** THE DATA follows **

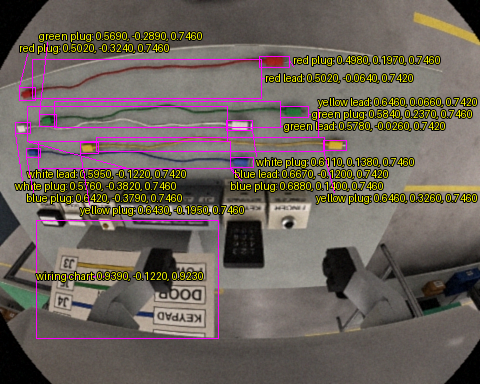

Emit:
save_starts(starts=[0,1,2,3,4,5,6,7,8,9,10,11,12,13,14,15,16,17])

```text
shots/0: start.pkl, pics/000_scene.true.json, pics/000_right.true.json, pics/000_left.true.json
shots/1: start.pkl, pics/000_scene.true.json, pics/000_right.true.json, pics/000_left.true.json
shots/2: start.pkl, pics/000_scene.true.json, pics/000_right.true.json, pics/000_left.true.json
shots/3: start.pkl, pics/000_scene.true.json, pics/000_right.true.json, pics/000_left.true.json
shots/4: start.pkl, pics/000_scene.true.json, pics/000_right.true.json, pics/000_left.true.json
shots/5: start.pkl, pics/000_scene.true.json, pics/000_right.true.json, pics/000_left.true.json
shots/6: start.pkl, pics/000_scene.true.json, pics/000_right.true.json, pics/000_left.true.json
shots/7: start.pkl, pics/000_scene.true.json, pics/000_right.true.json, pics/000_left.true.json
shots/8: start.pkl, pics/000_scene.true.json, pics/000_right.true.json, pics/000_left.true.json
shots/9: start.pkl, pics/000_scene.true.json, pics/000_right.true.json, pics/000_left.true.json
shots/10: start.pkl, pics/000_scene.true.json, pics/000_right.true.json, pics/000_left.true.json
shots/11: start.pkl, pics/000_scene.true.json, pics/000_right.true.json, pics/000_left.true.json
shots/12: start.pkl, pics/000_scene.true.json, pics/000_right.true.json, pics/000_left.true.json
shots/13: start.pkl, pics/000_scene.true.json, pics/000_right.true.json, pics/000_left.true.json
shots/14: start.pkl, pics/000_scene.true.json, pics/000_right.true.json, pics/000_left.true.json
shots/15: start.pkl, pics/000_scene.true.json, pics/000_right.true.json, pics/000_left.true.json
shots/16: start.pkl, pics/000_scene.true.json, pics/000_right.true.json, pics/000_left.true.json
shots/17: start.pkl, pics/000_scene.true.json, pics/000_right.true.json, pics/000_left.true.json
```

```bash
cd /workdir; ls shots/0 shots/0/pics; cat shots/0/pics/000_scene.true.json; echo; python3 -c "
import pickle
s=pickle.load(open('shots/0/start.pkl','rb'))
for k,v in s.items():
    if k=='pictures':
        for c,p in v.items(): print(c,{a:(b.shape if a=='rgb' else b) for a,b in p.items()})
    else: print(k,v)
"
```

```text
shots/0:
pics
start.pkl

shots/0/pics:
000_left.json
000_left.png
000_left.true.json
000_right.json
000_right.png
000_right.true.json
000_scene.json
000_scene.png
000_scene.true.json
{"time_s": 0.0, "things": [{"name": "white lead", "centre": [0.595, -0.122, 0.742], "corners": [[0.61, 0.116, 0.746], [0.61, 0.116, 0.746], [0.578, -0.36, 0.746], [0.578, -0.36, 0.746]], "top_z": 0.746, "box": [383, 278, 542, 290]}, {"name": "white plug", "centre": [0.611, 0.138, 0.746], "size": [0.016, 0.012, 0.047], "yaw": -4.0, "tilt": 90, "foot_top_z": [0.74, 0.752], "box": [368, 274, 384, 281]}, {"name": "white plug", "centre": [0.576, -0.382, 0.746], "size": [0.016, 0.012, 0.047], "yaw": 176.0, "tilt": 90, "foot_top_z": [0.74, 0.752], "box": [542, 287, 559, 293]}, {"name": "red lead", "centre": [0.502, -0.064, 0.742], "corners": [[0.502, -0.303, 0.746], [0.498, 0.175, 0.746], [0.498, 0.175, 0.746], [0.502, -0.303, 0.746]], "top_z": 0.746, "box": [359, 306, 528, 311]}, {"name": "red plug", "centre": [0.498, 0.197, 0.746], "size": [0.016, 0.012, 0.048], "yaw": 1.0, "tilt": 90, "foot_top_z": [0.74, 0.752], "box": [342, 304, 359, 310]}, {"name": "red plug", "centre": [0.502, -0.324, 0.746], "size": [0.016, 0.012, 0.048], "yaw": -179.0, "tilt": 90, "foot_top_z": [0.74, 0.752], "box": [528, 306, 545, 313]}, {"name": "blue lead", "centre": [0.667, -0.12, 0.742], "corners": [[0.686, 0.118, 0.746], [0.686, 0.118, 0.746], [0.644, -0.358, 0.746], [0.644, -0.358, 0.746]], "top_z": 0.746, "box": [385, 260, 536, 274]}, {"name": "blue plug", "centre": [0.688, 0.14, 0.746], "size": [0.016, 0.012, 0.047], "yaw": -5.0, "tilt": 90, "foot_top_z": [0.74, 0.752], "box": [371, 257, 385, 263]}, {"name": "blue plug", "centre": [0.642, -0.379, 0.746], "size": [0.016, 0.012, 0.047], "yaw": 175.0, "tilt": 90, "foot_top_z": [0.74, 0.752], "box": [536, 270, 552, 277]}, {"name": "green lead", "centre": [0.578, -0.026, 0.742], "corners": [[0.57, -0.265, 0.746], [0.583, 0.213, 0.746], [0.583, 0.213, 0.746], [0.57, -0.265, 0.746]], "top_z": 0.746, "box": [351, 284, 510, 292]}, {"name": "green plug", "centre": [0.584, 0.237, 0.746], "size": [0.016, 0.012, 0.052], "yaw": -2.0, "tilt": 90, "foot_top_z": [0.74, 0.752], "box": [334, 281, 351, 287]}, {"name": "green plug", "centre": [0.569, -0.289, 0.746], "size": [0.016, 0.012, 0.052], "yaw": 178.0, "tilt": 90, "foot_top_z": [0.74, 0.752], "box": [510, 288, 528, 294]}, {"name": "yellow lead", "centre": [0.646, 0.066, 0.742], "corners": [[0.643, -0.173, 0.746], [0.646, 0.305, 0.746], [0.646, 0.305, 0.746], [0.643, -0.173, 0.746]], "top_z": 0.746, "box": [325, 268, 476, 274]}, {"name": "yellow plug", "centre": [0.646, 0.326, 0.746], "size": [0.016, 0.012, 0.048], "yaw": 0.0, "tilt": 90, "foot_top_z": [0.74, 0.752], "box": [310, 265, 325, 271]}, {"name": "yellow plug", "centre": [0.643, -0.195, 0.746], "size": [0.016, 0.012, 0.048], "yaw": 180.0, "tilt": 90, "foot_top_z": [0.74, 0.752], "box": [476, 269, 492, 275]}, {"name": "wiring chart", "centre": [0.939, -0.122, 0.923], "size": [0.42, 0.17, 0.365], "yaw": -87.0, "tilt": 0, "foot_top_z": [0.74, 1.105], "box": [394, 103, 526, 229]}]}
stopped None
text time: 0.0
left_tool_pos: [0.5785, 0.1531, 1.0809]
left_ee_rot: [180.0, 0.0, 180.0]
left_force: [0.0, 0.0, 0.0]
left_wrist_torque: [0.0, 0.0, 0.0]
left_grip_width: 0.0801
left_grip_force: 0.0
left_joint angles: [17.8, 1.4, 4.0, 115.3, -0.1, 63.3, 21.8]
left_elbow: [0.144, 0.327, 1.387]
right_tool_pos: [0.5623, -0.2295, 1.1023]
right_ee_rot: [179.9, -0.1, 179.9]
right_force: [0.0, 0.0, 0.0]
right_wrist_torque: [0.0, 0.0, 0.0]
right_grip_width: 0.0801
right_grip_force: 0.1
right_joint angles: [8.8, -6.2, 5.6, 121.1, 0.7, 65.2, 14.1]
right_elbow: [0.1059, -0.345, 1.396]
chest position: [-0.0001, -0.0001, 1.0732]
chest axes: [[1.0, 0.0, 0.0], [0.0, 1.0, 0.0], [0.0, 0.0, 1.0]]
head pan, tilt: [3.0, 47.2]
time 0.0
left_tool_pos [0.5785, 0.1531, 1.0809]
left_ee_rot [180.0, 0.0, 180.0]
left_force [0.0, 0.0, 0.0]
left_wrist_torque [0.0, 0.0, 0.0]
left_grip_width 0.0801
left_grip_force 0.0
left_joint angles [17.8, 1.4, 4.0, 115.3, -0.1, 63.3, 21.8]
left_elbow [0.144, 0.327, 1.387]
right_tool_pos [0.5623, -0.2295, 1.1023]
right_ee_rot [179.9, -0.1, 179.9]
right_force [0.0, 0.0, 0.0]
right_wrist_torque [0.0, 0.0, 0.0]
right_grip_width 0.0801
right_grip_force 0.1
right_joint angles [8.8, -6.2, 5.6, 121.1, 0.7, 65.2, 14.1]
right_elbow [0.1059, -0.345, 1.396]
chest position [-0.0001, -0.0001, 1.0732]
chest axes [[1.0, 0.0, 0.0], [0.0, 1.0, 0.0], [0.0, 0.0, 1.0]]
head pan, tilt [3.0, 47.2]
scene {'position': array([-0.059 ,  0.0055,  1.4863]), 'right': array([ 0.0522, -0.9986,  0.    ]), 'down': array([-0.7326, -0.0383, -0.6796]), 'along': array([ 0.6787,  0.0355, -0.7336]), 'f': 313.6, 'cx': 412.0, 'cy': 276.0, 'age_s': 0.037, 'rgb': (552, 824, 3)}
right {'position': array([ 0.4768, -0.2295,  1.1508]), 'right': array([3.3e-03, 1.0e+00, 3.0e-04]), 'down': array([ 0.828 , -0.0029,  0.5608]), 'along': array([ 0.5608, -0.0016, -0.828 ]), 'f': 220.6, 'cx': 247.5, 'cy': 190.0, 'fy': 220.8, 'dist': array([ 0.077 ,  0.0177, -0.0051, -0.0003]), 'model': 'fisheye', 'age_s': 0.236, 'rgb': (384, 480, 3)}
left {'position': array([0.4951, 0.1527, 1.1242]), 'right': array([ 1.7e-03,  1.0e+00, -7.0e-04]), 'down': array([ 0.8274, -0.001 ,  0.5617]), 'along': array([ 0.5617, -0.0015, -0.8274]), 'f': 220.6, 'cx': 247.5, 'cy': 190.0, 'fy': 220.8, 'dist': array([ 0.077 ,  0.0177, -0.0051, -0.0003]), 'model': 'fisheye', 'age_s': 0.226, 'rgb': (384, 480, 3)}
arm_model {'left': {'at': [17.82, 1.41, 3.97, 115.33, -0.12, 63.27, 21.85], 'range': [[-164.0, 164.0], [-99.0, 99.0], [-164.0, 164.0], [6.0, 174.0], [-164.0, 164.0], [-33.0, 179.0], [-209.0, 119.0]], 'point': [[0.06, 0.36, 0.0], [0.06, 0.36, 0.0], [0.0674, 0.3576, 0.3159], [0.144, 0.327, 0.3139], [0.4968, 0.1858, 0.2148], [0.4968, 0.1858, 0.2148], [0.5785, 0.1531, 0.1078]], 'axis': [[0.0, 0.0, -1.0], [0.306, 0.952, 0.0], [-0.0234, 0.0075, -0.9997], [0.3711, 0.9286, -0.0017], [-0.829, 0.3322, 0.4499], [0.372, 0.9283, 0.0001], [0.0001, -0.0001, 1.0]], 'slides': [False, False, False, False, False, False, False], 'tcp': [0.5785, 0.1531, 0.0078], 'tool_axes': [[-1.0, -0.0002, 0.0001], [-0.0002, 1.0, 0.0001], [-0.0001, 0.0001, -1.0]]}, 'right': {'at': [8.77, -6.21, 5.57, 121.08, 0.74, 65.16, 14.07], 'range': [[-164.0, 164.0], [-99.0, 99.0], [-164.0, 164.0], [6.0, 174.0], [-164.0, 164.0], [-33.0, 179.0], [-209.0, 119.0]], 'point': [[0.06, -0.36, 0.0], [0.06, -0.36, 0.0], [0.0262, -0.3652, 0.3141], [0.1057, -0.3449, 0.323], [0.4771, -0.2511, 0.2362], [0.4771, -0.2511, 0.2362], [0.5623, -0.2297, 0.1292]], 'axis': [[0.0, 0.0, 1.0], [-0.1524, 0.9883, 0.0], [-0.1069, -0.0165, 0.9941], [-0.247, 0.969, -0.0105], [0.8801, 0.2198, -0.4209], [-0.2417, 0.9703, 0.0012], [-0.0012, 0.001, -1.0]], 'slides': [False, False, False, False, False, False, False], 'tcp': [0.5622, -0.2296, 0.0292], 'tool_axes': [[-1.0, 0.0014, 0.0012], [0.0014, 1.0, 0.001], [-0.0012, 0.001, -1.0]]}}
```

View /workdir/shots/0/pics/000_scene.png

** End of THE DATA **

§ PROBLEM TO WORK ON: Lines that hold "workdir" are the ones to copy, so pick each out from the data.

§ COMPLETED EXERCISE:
cd /workdir; ls shots/0 shots/0/pics; cat shots/0/pics/000_scene.true.json; echo; python3 -c "
View /workdir/shots/0/pics/000_scene.png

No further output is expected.